Thanks as always for the kind words and the comments, Eric.

Sean Kinsell   ·  March 21, 2007 03:42 AM

Transnational Progressivism is one of those 'facts on the ground' that doesn't like to call attention to itself, but the methods and outlook you get that pushes *progressive* ideals forward have those distinguishing characteristics.

John Fonte hit that with his: The Ideological War Within the West and a longer examination of that in pdf file hosted by Den Beste.

Lee Harris hits on this from another angle with: The Intellectual Origins of America-bashing.

The main premises for Transnational Progressivism are evident across-the-board on things like illegal immigration, outlook on law, the attempts to marginalize the Nation State and the work done by the media to inculcate a disdain for democratic society. Since the #2 editor at the washingtonpost.com put out his views on what is acceptable for 'journalism', I compared those to the actual Code of Ethics at the Washington Post, in this post, and then point to the cross-linkages to Transnational Progressivism.

The concept of Transnationalism, which is to remove the Nation State's legitimacy as a functioning concept, is one that has been picked up on by terrorists. They have combined their goals with that of Transnationalism so as to erode the Nation State from the outside using illegitimate warfare as their means. By being no Nation, adhering to no country or government, flying no flag, having no *place* which they defend, and by putting on no uniform, they move outside the lovely ideas that were put forward for Nation State warfare. Which I covered in that previous article. The combinational effect is that terrorists, by trying to remove the Nation State via terror means are seen as *victims* or even *heroic* by the media and those that support the removal of the Nation State from the inside for 'progressivist' ends. This I cover in Coalescence of Barbarism to see how differing outlooks as to final end-state of human affairs will work together to remove the common threat: the Nation State.

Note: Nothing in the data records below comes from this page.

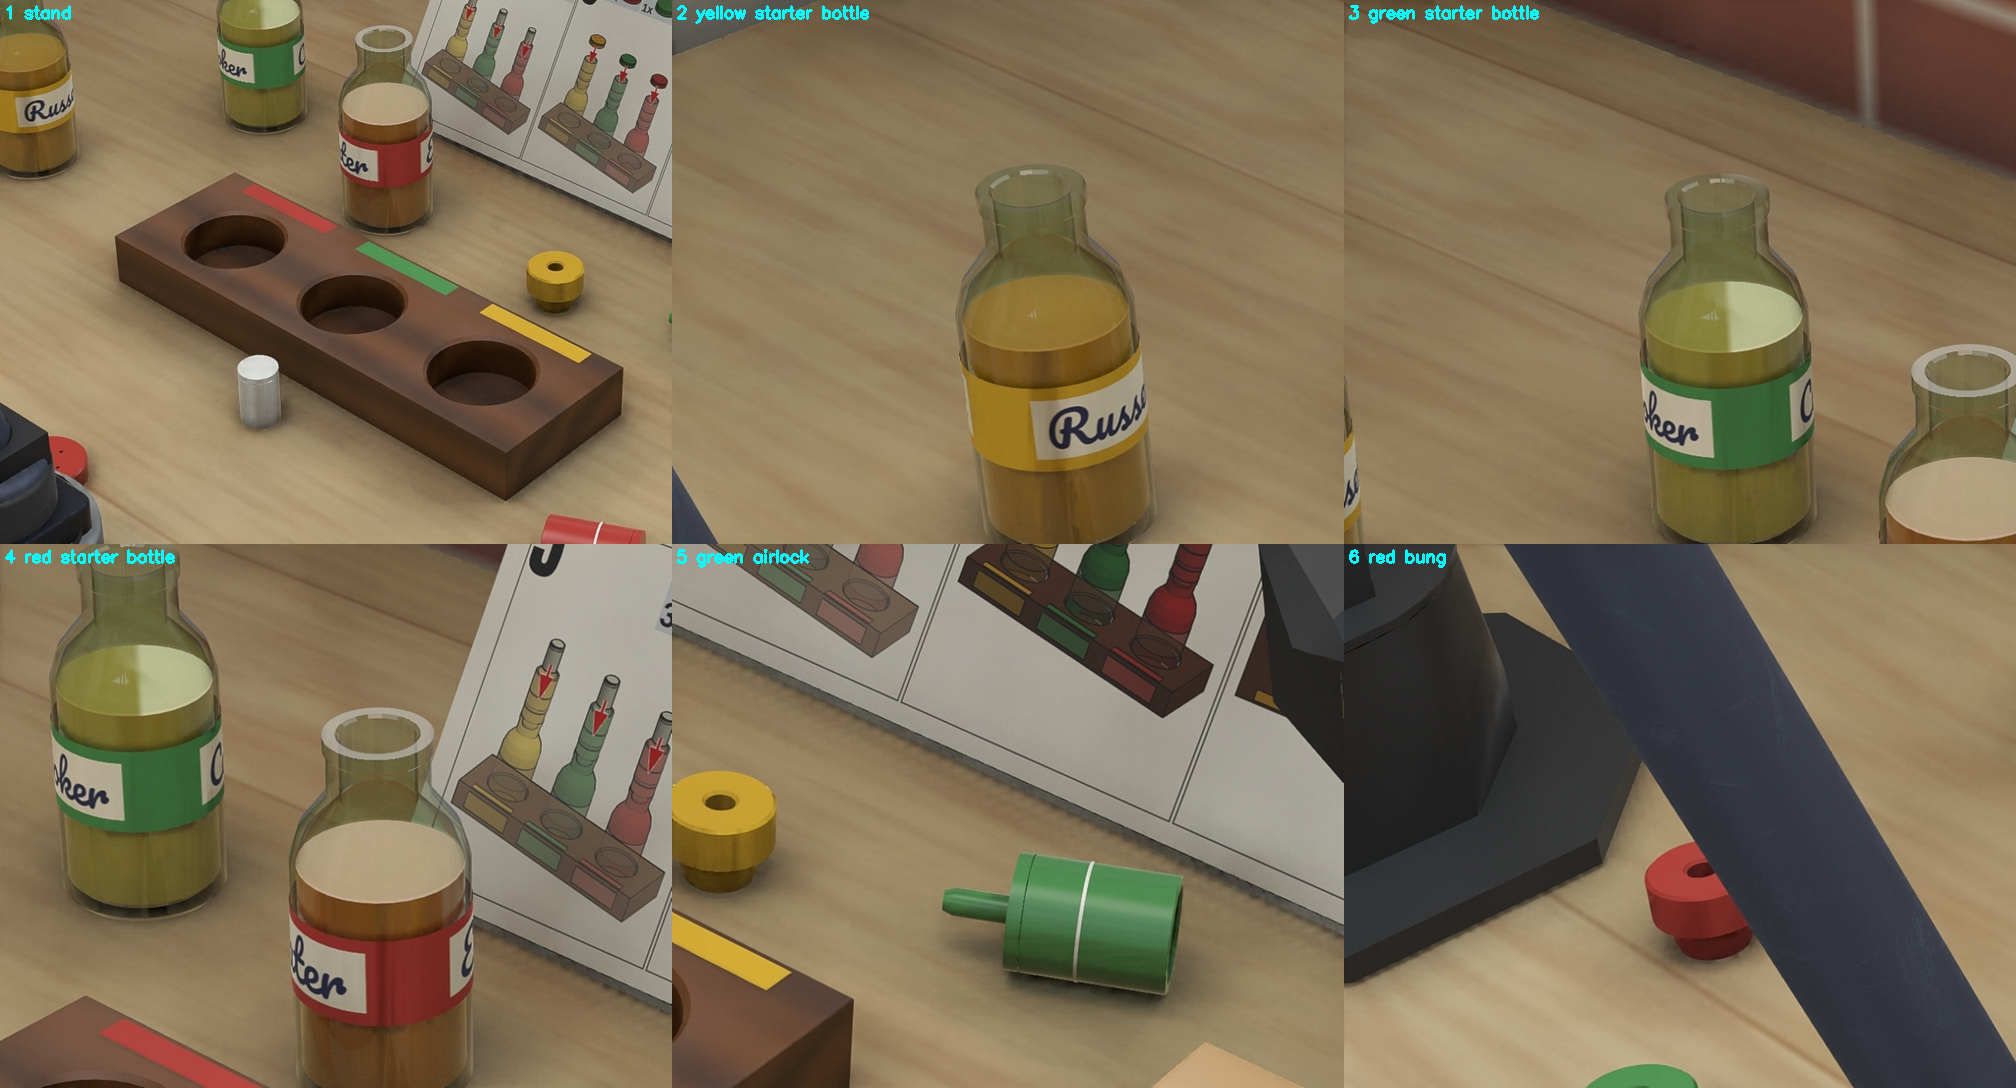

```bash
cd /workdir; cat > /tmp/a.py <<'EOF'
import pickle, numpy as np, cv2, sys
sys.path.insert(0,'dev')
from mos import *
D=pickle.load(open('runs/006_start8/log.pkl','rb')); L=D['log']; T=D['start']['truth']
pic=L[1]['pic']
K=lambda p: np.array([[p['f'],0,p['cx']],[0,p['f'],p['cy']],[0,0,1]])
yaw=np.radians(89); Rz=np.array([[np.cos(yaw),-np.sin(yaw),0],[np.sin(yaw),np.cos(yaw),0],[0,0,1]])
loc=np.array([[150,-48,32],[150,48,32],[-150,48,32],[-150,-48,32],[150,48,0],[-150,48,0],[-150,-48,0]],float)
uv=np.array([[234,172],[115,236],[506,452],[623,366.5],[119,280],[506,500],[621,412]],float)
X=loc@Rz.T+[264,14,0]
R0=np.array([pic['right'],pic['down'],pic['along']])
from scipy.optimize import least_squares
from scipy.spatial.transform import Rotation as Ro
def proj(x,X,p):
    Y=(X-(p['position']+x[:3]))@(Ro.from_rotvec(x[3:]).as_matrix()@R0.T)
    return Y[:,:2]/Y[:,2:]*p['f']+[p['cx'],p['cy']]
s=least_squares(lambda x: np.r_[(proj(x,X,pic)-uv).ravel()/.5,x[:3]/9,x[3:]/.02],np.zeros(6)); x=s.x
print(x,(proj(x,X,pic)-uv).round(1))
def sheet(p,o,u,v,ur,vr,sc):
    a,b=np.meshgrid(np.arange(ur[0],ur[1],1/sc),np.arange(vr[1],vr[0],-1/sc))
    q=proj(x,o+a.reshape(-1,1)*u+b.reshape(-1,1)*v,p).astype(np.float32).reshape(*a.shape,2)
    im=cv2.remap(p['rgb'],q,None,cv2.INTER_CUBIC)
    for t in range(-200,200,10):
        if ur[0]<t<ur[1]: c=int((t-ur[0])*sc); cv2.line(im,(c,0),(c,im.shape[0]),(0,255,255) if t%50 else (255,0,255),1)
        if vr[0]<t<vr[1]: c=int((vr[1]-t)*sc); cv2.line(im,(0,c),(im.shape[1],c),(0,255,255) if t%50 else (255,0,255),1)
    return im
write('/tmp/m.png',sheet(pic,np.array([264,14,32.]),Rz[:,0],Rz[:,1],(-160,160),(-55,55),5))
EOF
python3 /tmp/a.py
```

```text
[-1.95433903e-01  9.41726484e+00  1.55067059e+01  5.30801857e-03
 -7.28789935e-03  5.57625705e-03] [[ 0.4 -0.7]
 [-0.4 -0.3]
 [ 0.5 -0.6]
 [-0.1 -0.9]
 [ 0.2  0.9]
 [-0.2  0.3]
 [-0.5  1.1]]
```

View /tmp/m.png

That is the threat in our time and onwards - those that have 'progressed' so far that they believe that an Elite should rule the masses along with those who believe that an Elite religion should rule over the world's masses and only those in the religion having any say on things. Both aim to overturn the order of Nations and remove Nations as a concept. They differ on *who* the Elite ruling class will be, otherwise they both function to the end of instating such a class via their disparate means and methodologies.

And in both the rights of man as an individual are lost along with the Nation State which is the only thing that has ever been invented by mankind to allow human liberty to flourish. It is not a perfect conception, true, but no Empire has ever given so much in the way of liberty to its minions as that is not an operating part of Empire. But it *can be* for Nation States, but only if it is fought for and kept against those seeking to remove it. Nation States do not guarantee liberty, but liberty can be gained and held inside the framework of Nation States.